Third, though we believe miracles can and do happen, we might find certain conceptual or chronological problems in a particular story that would lead us to classify It as a legend. One example might be the feeding of the four thousand with seven loaves (Mark 8:1-9). Let us assume that the previously told miraculous feeding of the five thousand with five loaves (Mark 6:35-44) actually occurred. This makes it not less difficult but more to believe that it happened again as recorded in chapter 8, because each time the disciples are said to be equally astonished when Jesus announces his intention to feed the vast crowd. One can understand the disciples astonishment the first time, but the second? How dense can they have been? The suggestion is attractive that one of these stories is simply a second version of the other, with a few details and numbers altered.
An Old Testament example of a miracle story whose conceptual difficulties imply its legendary character is that of Samson s killing of the thousand Philistine soldiers with the jawbone of an ass (Judges 15:14-17). Are we to imagine the thousand Philistines lining up to be killed one by one? No one, no matter how supernaturally strong, could resist and overcome the simultaneous onslaught of a thousand men. The same difficulty occurs in the case of the seventy men of Bethshemesh who dared peer inside the Ark of the Covenant and died (I Samuel 6:19-21): how many could have looked inside at once? Did the rest clear away their fellows corpses and then take their turn to look, knowing the same fate must await them? In the case of the Samson story, there is even more reason to believe we have a legend. It concludes with the note "and that place was called Ramath-lehi," that is "the Hill of the Jawbone," a name easily understood as originally deriving from the topography of the place, but here reinterpreted with the aid of an exciting etymological legend. No one is saying that God could not miraculously endow someone with superhuman power (or that he could not miraculously destroy those who look at forbidden things) but the difficulties of the stories
as stories properly lead us to doubt that God did these things as reported in Judges and II Samuel.
Fourth, when a biblical miracle story is strikingly similar to extrabiblical stories which no one would deny are legends, we may justly ask if we have found a legend in the Bible. The miraculous birth of Jesus and the attendant phenomena are very similar to the miraculous birth stories of, e.g., Alexander the Great and the Buddha, both of whom were begotten on their mothers by supernatural agencies. Stars and other supernatural signs herald the birth of various ancient heroes, as do attempts by wicked tyrants to destroy the holy newborn. Indeed God could have and my have sent Jesus into human history via the virgin birth, but looking at the evidence of comparative myth and legend, neither would it be strange if we were dealing with a pious and meaningful legend. To suggest that the birth story is legendary is a plausible though admittedly unprovable way of understanding the story; it is not some kind of desperate expedient forced upon a stubborn disbeliever in the miraculous.

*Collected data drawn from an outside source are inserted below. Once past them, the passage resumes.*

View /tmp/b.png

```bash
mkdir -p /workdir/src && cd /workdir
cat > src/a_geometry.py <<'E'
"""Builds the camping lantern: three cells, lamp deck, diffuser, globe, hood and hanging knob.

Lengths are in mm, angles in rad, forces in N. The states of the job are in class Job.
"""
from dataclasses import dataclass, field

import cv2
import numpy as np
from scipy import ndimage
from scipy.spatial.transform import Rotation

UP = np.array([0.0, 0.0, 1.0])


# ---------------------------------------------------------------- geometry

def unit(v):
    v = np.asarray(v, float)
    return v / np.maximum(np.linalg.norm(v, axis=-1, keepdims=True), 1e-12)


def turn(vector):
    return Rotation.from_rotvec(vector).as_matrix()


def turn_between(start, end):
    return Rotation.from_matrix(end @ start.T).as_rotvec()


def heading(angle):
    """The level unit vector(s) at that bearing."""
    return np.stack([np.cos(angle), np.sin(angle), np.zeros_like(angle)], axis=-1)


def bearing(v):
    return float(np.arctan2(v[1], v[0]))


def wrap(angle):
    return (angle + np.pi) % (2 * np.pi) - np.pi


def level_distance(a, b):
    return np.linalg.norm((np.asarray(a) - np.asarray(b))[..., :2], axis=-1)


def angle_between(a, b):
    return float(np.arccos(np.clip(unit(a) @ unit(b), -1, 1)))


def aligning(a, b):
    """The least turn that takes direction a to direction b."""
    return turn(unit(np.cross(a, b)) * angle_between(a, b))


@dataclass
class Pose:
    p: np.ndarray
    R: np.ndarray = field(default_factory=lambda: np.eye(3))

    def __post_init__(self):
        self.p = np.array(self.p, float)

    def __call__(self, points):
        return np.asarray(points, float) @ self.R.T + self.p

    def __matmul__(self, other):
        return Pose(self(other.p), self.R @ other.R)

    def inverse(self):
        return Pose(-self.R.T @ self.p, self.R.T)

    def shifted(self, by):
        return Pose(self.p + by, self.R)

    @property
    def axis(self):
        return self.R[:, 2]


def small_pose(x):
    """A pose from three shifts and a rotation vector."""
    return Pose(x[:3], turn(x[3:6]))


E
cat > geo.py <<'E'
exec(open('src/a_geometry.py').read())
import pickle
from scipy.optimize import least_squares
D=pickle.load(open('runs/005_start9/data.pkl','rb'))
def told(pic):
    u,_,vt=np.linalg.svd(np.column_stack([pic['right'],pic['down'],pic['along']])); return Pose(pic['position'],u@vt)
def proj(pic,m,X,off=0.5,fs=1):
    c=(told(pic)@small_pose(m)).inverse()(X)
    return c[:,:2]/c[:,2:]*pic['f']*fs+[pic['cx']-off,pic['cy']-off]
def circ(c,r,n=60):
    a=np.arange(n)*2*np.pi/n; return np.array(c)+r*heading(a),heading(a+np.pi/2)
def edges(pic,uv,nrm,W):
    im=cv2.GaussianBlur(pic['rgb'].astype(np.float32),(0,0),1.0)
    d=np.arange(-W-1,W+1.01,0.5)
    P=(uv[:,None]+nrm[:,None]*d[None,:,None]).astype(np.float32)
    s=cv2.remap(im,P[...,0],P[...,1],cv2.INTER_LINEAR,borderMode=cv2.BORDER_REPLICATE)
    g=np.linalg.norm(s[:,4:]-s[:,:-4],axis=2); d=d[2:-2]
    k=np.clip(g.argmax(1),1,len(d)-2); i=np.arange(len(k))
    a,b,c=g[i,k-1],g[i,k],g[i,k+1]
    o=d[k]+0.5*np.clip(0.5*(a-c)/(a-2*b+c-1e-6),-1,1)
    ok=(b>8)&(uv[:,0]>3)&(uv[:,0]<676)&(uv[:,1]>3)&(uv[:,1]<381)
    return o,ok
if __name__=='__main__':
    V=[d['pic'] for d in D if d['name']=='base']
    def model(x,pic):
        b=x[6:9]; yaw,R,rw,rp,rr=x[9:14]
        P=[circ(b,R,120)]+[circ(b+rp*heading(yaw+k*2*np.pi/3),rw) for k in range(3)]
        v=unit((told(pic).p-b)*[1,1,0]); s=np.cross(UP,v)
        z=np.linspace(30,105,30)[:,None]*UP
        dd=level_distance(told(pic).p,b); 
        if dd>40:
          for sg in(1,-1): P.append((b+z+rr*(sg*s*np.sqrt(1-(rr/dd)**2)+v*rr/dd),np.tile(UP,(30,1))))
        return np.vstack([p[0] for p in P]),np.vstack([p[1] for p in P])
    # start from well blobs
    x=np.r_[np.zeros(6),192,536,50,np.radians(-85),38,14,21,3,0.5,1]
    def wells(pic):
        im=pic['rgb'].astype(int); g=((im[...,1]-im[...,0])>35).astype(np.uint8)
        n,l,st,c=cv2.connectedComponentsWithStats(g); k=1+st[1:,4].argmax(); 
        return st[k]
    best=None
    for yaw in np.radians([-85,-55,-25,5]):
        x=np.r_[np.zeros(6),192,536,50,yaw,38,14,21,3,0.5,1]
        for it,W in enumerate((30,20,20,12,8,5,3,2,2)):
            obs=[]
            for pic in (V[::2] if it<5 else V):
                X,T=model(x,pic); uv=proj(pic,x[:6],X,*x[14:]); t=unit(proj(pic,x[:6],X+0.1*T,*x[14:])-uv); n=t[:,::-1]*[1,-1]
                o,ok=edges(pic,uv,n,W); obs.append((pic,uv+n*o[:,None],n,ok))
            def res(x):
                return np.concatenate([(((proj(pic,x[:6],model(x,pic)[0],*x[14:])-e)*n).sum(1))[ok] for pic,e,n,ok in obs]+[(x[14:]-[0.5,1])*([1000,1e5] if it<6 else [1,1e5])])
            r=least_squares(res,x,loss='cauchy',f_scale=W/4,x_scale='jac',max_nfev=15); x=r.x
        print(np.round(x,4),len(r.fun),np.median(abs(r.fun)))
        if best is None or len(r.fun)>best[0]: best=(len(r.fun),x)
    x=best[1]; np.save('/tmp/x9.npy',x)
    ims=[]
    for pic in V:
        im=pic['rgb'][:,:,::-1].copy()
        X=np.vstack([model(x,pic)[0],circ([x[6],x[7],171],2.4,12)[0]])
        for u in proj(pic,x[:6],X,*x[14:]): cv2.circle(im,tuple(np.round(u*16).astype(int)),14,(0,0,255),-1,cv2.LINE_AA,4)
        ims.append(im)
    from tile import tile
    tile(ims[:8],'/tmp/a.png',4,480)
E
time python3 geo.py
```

Sometimes a biblical story may simply read like a legend. We feel we are no longer on terra firma. Of course this is subjective, but not completely so. In fact those who defend the complete historical veracity of the gospels often appeal to just such a subjective judgment by C. S. Lewis who "pulled rank" as a literary critic.
But how about the gospel tale of the coin in the fish's mouth (Matthew 17:24-27)? Not only may it strike the palate as decidedly legendary in flavor, but one may even compare it to another of the same vintage:
It appears, then, that even a confirmed believer in the possibility of miracles may conclude that this or that miracle story in the Bible is a legend. None of the factors we surveyed had a thing to do
with any "naturalistic presuppositions." Rather all stemmed from careful scrutiny of the text itself. And it is hard to imagine that the conservative scholars with whom we began do not have sufficient familiarity with the works of biblical critics to realize that most of their arguments against miracle-historicity are in fact of this kind. How then do we account for the rehearsal of the charge that one will reject any miracles only if one approaches the text with certain dogmatic presuppositions? Do these conservatives/apologists in fact believe that if one grants the possibility of miracles one is thereby committed to believe every recorded miracle story ever told? In other words, if you believe miracles are possible, must you believe too that the formation of legends is impossible? Of course not: these scholars have no trouble recognizing the legendary nature of extra biblical miracle stories. It is only every miracle story in the Bible that is to be believed unless one holds those nefarious presuppositions. Now we might ask: just what a priori principle would make this difference, that to hold it or not dictates whether one will accept the biblical miracle stories in toto? Clearly it would have to be not the blanket denial of the miraculous, but the fundamentalist doctrine of verbal inspiration, whereby every word, every story in the Bible is to be taken as inerrant. What our conservatives are really objecting to is that the standpoint of critical scholars does not require implicit belief in every Bible story. Whether critics hold "naturalistic presuppositions" is not really the issue, as we have seen. The sin of critics is that they do not approach the text with a presupposition, the presupposition that the Bible is inerrant. Only so could one's rejection of the critics position entitle one to accept all biblical miracle stories with no further problems. As the history of exegesis has shown, to approach the text with a belief that errors (or legends) cannot occur there is just as arbitrary and procrustean a procedure as to approach it with the assumption that miracles cannot happen. God save us from both.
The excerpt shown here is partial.